Let's have a look across all the different data structure, the tree structure is easily accessible with a "$" symbol:

  • study_list is obtained by the the mother function build_study_list() which creates the list to easily store each study_id, output of each simulation launched by the investment model. This automatically generated based either on api_study_list or local_study_list depending on your use_api parameter. The list is organised as follows :

    • year_simulated
      • reference_id study_id of the reference simulation. This is crucial for the investment to work properly with antares web. Locally study_id = year_simulated
      • variant_id study_id of the variant created. This is the simulation which will be modified.
  • power_plants is obtained by the function make_powerplants_from_antares() which creates the list of the powerfleet and all its description and the hypothesis costs by clusters. The list is organised as follows :

    • year_simulated
      • area
  • dataset is obtained by the the mother function build_dataset() which reads and format data after the Antares runs on the years simulated.

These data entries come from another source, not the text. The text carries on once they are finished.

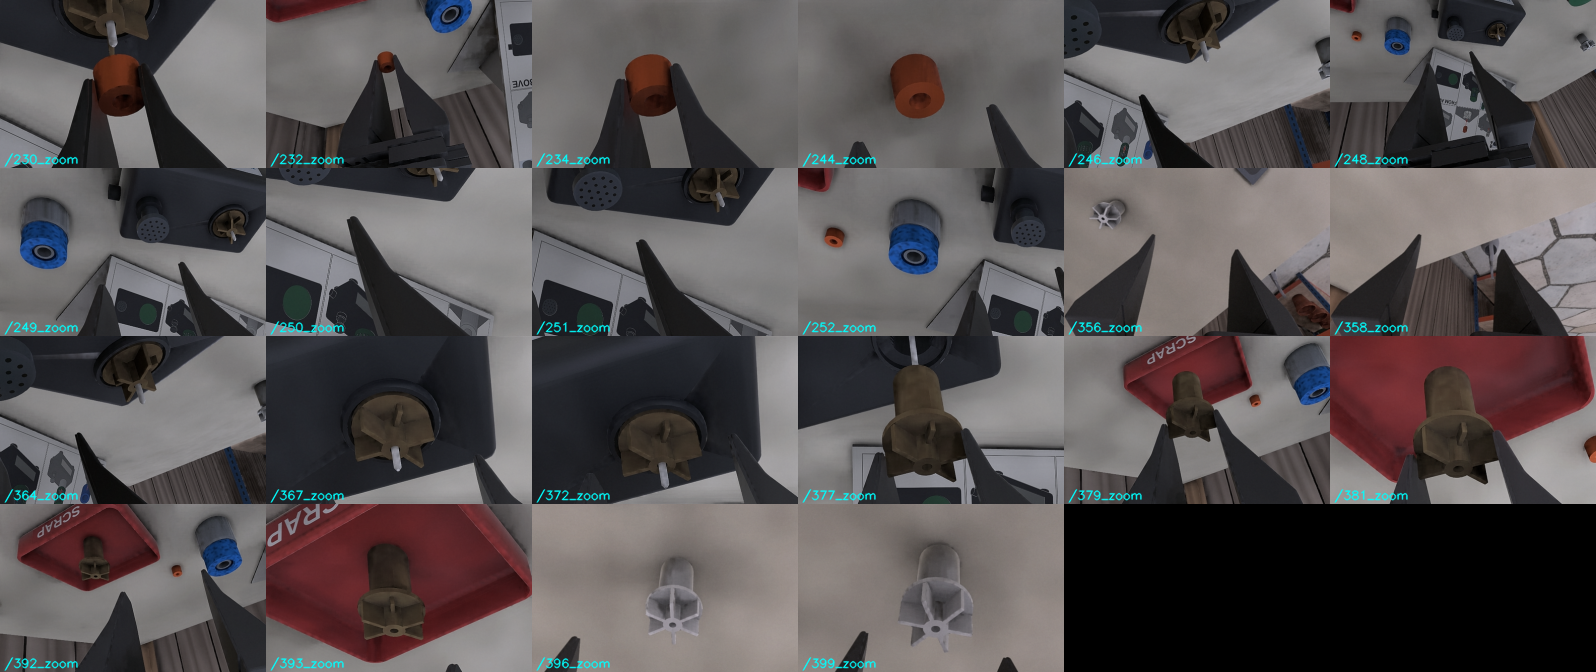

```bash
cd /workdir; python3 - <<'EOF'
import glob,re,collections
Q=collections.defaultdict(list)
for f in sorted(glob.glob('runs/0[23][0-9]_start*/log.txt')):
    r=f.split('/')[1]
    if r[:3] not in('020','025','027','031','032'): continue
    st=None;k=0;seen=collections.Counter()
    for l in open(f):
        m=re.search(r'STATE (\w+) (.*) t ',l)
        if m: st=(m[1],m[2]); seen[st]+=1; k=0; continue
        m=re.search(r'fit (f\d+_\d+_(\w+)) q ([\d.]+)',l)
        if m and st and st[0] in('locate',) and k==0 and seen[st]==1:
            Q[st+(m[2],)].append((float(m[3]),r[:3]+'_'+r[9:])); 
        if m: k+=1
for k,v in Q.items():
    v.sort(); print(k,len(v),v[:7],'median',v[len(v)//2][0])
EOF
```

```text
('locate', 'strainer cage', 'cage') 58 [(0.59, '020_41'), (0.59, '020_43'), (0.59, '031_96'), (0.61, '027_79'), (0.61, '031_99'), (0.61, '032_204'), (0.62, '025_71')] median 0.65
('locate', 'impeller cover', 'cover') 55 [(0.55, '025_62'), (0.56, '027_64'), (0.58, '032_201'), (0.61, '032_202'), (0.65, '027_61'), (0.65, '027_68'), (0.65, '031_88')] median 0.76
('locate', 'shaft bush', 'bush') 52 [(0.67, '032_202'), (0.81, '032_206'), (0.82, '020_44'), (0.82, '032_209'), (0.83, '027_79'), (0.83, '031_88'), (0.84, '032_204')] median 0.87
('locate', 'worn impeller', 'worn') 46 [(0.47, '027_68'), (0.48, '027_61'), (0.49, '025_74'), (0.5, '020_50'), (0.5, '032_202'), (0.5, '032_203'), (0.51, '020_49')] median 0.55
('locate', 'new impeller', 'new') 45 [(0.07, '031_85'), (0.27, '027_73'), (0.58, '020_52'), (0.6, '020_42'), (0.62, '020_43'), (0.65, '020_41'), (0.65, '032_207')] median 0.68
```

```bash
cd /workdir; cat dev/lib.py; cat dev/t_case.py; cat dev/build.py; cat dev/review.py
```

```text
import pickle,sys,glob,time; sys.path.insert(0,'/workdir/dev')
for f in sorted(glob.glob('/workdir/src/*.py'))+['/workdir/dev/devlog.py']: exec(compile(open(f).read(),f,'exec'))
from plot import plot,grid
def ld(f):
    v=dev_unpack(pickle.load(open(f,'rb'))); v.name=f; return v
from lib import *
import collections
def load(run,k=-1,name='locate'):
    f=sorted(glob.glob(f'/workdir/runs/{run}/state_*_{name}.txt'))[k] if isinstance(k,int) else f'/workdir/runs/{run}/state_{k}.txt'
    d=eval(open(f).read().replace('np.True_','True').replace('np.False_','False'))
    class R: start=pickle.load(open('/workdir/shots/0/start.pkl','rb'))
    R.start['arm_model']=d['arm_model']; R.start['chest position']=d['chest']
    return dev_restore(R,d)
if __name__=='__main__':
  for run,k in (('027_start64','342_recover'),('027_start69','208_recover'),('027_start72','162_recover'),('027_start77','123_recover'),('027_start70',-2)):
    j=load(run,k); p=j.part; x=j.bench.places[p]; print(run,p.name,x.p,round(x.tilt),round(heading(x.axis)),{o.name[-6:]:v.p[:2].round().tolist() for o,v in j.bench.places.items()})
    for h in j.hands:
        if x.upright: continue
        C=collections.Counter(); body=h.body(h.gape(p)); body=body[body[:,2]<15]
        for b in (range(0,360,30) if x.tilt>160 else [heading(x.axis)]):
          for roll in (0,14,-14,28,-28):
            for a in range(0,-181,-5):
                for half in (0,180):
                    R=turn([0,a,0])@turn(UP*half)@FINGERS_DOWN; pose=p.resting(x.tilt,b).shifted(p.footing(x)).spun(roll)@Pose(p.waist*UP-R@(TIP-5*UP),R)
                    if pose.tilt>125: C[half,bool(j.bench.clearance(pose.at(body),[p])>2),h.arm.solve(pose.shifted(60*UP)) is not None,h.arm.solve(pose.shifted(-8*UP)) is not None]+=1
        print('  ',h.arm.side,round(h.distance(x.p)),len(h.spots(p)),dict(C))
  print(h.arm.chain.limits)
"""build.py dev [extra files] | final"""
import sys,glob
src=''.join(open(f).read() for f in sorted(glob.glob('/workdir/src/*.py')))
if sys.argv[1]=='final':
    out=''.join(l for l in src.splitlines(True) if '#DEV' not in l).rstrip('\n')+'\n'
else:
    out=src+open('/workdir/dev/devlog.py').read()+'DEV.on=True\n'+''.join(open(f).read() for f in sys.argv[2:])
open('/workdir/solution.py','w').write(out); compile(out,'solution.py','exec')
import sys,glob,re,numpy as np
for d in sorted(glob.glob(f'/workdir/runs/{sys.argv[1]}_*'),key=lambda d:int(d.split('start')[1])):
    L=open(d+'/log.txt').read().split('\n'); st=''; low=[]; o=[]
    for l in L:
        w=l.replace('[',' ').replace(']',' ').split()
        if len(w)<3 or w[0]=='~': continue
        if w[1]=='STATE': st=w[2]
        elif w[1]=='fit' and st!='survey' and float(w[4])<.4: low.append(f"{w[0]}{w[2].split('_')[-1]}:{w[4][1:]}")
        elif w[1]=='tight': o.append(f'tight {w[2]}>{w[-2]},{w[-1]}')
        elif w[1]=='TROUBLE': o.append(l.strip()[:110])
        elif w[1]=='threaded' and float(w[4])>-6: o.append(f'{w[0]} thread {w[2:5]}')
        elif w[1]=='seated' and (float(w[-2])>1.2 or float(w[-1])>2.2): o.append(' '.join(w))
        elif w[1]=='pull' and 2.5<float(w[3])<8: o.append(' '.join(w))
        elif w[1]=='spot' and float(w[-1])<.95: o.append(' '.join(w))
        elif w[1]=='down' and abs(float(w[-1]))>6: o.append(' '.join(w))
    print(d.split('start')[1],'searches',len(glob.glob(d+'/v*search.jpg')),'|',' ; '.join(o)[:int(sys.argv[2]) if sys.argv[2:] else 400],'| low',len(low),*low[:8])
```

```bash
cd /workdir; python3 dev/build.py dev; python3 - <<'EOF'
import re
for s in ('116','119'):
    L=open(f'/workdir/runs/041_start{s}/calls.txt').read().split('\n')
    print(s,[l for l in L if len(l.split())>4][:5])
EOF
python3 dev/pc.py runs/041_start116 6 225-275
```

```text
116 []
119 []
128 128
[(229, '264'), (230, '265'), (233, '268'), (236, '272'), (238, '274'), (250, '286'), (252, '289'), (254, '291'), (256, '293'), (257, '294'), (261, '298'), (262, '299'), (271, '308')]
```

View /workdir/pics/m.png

The list is organised as follows :

    • year_simulated
      • area
        • clusters_filters
          • not_supported vector of the clusters not supported, those who get their revenues only from market mecanisms
          • supported vector of the cluster supported, and get their revenues from other mecanisms
          • candidates_investments vector of the clusters candidates to the investment decision
          • candidates_retirement vector of the clusters candidates to the retirement decision
        • data_antares a list of the outputs obtained from the runs of antares simulation, for example you could find :
          • thermal_availability
          • areas
          • cluster_description
          • links
          • etc ...
  • dataset_revenues is obtained after the computation of the revenues from the energy only market and capacity market simulation. It is organised as follows. When it is not precised, the revenues are expressed in euros/MW :

    • year_simulated
      • area
        • market_info_supply a dataframe with all the market information of the supply side (revenues, bids on capacity market, capacity ..)
        • auction_info a dataframe with the capacity market auction information (clearing price, marginal bid ..)
        • revenues a list of dataframe, keys are the clusters.
          • revenues_annual available for heat, energy and system service revenues
          • revenues_hourly available for heat and energy revenues
          • production a dataframe with the hourly production as of the different montecarlo years
  • investment_metrics is obtained after reformatting and extracting data from the dataset_revenues variable.

    • area
      • metrics the dataframe with the investment metric computed on simulated years for each cluster
      • revenues_total_net dataframe with the total net revenues for each cluster on each years (energy only + capacity market operational costs). Used for decommissioning
      • policy_retired vector of clusters names that are already decommissionned by the antares simulation dataset.
  • data_outputs data outputs from the model. This a record of outputs variable after each loop, for each year.

    • area
      • year_simulated
        • loop number the loop number on the year_simulated
          • spot the averaged annual spot price
          • power_plants the fleet of power_plants
          • LOLD loss of load duration
          • revenues the annual revenues for each cluster.
          • ...
  • decisions retirement/investment decisions taken by the model. If continue = 1, the model continues to loop on the same actual year.power_plants_moves is the record of every moves of the model. With useful information related to it.